After the liberation, there were quick efforts to re-establish academic excellence. Max Planck spent his last years in town, and Werner Heisenberg (yes, the man of uncertainty principle fame) took over as president of the local Academy of Sciences. In the 1950s, Göttingen also hosted some of the country's foremost film studios. So if you get to watch a West German movie from that period, you may get a glimpse of the local scenery as it looked back then. In the 1960s and 1970s a number of surrounding villages officially joined the city. Today, the population is about 120,000, roughly a quarter of them university students. The last significant change came with the reunification about a decade ago. Until 1990, Göttingen was located very close to the East German border and thus on the very periphery of West Germany. Since the fall of the wall, many lost connections have been re-established, and today Göttingen is once again one of the most prominent places in the country's heartland.
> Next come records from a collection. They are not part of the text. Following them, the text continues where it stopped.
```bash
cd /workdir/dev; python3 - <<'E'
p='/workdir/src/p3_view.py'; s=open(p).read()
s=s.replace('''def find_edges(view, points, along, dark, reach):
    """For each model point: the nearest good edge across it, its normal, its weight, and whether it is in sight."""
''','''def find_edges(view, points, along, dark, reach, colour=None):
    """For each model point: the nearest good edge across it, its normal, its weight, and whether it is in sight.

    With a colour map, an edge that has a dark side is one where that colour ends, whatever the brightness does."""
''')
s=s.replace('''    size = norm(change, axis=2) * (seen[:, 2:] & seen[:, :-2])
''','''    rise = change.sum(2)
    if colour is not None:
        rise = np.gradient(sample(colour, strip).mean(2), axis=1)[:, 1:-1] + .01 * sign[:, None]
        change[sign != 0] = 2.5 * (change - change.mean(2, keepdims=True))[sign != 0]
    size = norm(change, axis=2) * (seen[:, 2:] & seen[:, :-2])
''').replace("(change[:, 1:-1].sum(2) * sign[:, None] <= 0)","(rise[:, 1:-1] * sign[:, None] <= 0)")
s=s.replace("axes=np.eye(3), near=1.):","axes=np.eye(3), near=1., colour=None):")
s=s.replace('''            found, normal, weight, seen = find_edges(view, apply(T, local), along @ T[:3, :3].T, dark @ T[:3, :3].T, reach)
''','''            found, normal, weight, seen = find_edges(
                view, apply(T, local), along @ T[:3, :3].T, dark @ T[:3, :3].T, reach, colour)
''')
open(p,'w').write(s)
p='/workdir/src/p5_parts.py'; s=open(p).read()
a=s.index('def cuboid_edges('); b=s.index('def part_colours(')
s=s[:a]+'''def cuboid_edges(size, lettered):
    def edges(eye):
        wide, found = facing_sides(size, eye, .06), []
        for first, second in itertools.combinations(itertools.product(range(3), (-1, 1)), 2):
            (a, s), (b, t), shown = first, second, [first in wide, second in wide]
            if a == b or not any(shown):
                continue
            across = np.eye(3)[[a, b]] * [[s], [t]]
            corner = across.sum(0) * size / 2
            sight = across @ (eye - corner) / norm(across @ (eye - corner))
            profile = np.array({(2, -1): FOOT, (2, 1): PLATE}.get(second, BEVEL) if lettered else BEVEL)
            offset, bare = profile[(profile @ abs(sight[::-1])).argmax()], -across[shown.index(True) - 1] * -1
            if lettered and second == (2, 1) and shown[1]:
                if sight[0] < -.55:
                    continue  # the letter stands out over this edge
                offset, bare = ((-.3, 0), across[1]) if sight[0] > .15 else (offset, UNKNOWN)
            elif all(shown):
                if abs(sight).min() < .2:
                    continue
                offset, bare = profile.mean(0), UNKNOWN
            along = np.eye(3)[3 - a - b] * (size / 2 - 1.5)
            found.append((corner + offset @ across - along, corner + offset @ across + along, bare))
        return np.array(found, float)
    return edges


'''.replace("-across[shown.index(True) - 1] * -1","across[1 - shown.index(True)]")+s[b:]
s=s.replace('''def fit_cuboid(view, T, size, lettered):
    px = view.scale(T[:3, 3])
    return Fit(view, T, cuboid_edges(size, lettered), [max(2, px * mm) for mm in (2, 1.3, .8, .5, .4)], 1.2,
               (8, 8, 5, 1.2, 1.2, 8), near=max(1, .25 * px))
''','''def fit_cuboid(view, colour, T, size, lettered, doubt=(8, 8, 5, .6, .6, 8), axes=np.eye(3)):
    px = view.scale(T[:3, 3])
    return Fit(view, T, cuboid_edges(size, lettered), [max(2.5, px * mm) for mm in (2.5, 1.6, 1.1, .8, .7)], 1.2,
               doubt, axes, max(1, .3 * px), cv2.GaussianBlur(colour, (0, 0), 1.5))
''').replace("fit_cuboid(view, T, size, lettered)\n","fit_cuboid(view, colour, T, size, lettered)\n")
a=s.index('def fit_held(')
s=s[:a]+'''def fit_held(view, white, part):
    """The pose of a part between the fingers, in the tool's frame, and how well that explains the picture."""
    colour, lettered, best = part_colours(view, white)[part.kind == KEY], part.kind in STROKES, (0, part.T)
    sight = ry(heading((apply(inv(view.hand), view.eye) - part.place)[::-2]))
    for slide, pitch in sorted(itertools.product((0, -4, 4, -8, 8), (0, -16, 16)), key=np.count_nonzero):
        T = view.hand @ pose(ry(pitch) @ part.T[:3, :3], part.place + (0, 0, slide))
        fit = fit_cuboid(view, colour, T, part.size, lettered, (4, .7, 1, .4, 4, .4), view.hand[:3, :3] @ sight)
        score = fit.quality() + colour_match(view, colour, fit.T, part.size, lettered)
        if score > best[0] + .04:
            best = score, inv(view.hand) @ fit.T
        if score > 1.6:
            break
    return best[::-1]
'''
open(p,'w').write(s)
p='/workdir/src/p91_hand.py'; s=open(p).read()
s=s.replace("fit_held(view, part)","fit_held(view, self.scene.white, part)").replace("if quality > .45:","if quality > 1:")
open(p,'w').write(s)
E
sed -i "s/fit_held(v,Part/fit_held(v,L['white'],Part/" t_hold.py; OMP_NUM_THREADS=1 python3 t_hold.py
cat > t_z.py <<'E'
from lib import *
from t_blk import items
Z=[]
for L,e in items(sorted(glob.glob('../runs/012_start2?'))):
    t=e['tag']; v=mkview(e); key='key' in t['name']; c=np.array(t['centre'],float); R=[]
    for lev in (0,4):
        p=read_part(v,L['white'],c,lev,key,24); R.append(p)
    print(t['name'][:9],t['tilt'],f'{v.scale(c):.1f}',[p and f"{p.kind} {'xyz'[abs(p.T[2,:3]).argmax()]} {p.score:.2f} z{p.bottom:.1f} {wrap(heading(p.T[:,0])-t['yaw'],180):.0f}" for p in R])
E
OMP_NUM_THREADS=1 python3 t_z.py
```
If you receive a Ph.D. here, do not forget to kiss the "Gänseliesel," the girl statue on the fountain in front of the old city hall – it's the local custom for those who have earned a doctorate. Until very recently, you would have even committed a rebellious act. For some reason nobody can remember, kissing the statue was technically outlawed in 1926. In practice, no one ever cared, and the custom was formally re-legalized in 2001. We hope that you will enjoy your stay, get to love the city and be eager to return once you have to leave. Heinrich Heine once claimed that Göttingen looks most beautiful when you turn your back to it. We hope you will disagree!